Jeff Jarvis, media commentator and apologist for Web 2.0 and all things new and shiny, asks his readers to forgive him for publishing his forthcoming love letter to Google in an old media format -- a book (gasp). He quotes a few "graphs" from the end of the book:
I confess: I’m a hypocrite. If I had followed my own rules – if I had eaten my own dogfood – you wouldn’t be reading this book right now, at least not as a book. You’d be reading it online, for free. You’d have discovered it via links and search. You’d be entering into a conversation around any point in the book. You’d be able to correct me and I’d be able to update the book with the latest amazing stats from Google. This would be even more of a collaboration than it already is. We might form a society of Googlethinkers on Facebook and you’d offer better advice and newer ways to look at the world than I have been able to. I might make money from speaking and consulting instead of a publisher’s advance.
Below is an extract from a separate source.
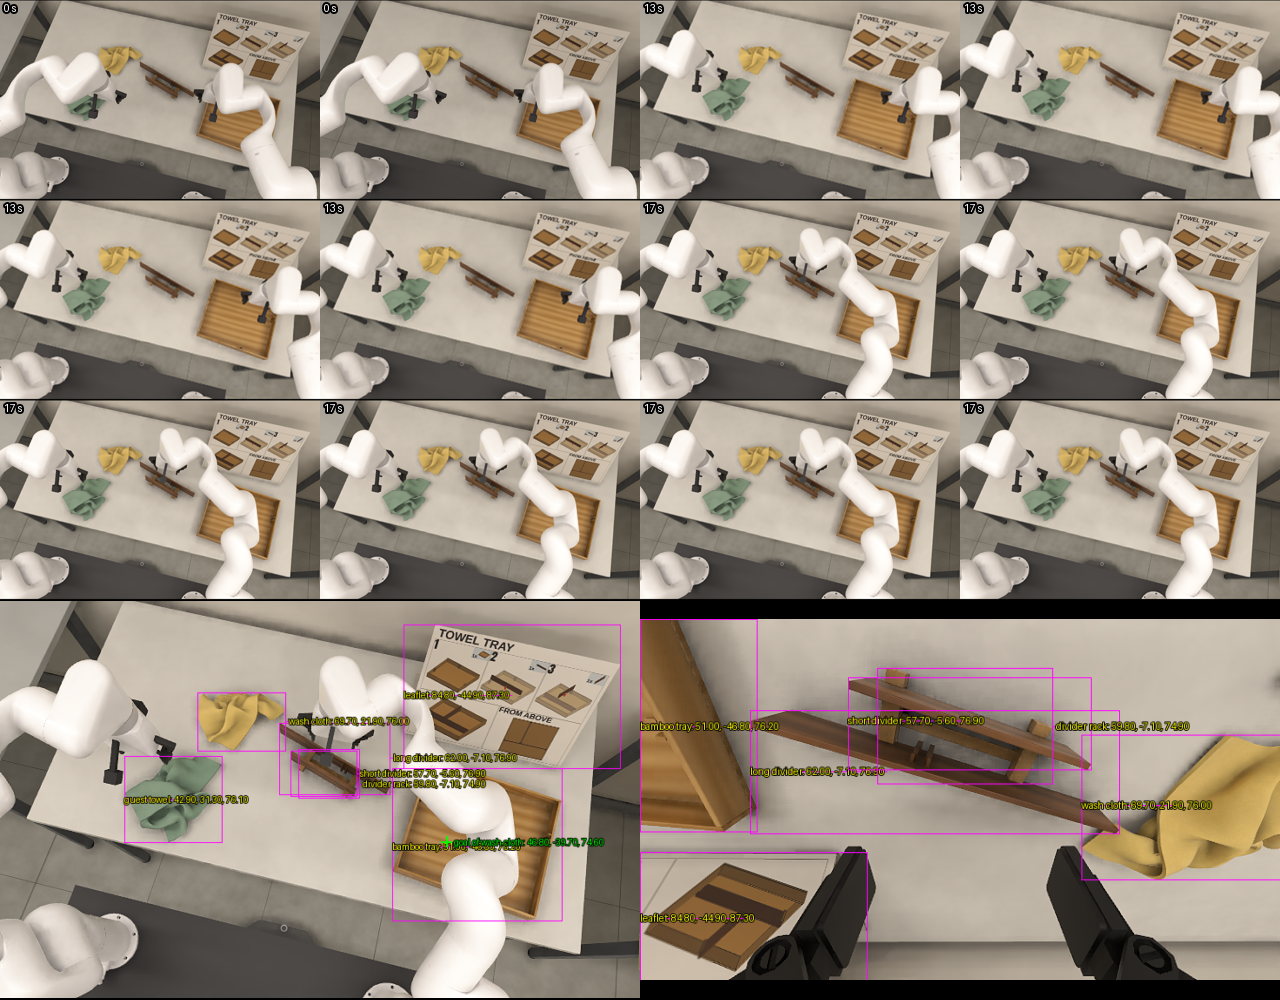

But instead, I made money from a publisher’s advance. That is why you are reading this as a book. Sorry. Dog’s gotta eat.
And the truth is, I already do most everything I describe above – on my blog. I believe the two forms may come together eventually. But in the meantime, I’m no fool; I couldn’t pass up a nice check from Collins, my publisher, and all sorts of services from Harper-Collins, its parent, including editing, design, publicity, sales, a speaker’s bureau, and online help. That’s why publishing is still publishing. The question is, how long can it stay that way?
I say not so fast. If cheerleaders like Jarvis really believe print is dead and that we all need to get in line with the "new business models" then they should be the first to try it. We're no fools either.
Link: Apologizing for the book (warning: not exactly work safe now that Jarvis is running American Apparel ads)
The term "Googlethinkers" made me shudder involuntarily. I realizer our minds are all irreparably colonized by brands, but still. Is that any different than "Pepsithinker" or "Raytheonthinker"?
Posted by: Davin | Wednesday, July 23, 2008 at 08:56 AM
That's kind of funny. When the cheerleaders for change can't manage to make the change themselves, what does that say?
Is it that the technology is ready and raring to go, but society and/or the business end of things isn't ready to make the necessary changes?